Today, it seems that doing the cast once is faster but pulling the cast out of the loop seems like a simple optimization that the VM may do in the future.
Running (foo as Bar) has two effects:
It tells the editor that foo is a Bar which helps with static type analysis and lets the editor do code completion.
It checks that foo is a Bar (or a subtype of Bar), otherwise it'll throw a CastException.
Look for "Type Cast" in (http://www.dartlang.org/docs/spec/latest/dart-language-specification.pdf).
Updated: I like John's answer, too, but I think I should say one more thing. I overlooked the fact that you were talking about doing the cast once versus three times. Looking at final bFoo = (foo as Bar);, I want to say one more thing about the language semantics.
It's true that Dart Editor, dart2js, and the VM could conceivably infer that foo is of type Bar, which would save additional checks, etc. However, the semantics of the language say something slightly different. "final bFoo" does not have a type annotation. So according to the language spec, bFoo is of type Dynamic.
Hence, when you write "(foo as Bar)" three times, each expression results in a Bar. But when you write bFoo, you have a Dynamic object.
It is not "best practice" to perform three as casts right in a row for the same variable.
An as cast is really a runtime check. I'm just guessing, but if you are trying to reduce warnings from the editor, there is probably a better way to do it.

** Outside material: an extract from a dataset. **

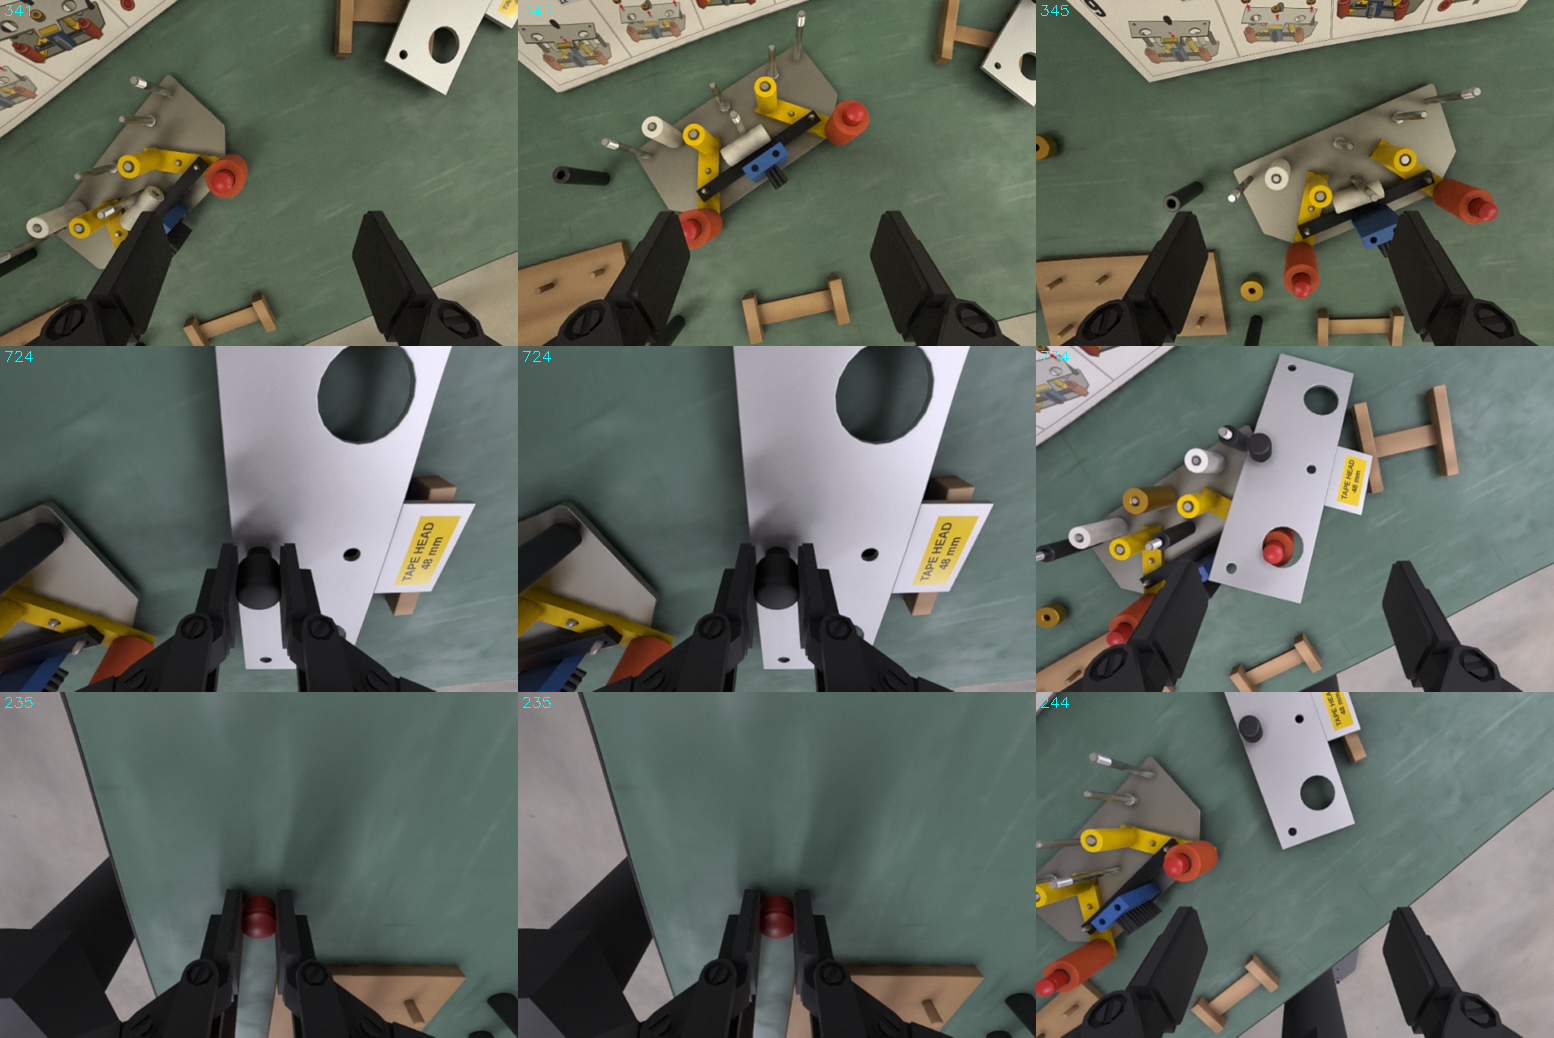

For example, here's one scenario:
class Foo {
}
class Bar extends Foo {
m1() => print('m1');
}
doStuff(Foo foo) {
foo.m1(); // warning here
}
main() {
var foo = new Bar();
doStuff(foo);
}
The above code runs just fine, but the editor does show a warning. To eliminate the warning, it's better to refactor the code. You could remove the Foo annotation from doStuff, or you could consider moving m1() up to Foo, or you could do double-dispatch.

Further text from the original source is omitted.